The image shows a collage with a scrapbook effect. There is a headshot of Joycelyn in the middle and overlaid drawings and sticky tape around it.
Image credit: Naomi Gennery

Joycelyn Longdon on collective memory

Reclaiming our collective imagination through Global Majority cosmologies

Environmental justice technologist, communicator and author, Joycelyn Longdon curates a reading list of texts and resources about our ever-evolving cosmologies.

The world as we know it is ending and a new one prepares to be born. 

Yet, as we prepare to usher in a new world, the claws of colonialism and capitalism, which hold our imaginations captive, grip tighter, setting seemingly unalterable limits on our visions of alternative futures, keeping us from seeing, clearly, the world as it was, is and could be. 

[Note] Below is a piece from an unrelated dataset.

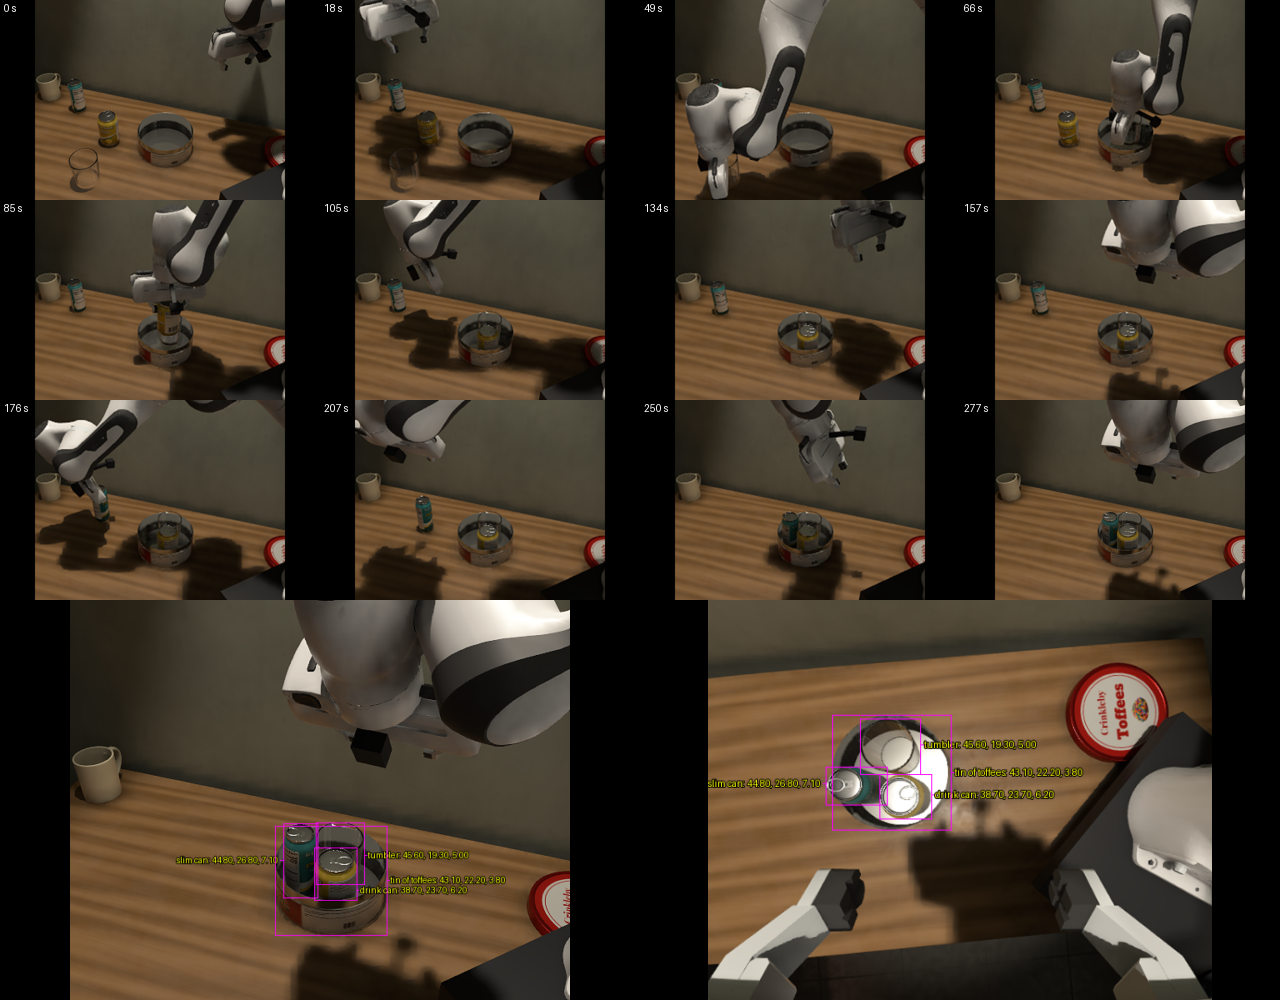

Paraphrasing the Anishinaabe and Ukrainian writer Patty Krawec, we are first colonised when our collective sense of future is taken away. We must come to know that our imagination is a tool of resistance that, when sharpened collectively, allows us to transcend the limits of the world that is dying and transform our collective dreams into reality.

Although capitalism and colonialism have reigned supreme for much of our recent history, in comparison to the knowledge systems of the Global Majority, they are infantile. What we must do then, in reclaiming our collective imagination, is also develop and nurture our collective memory.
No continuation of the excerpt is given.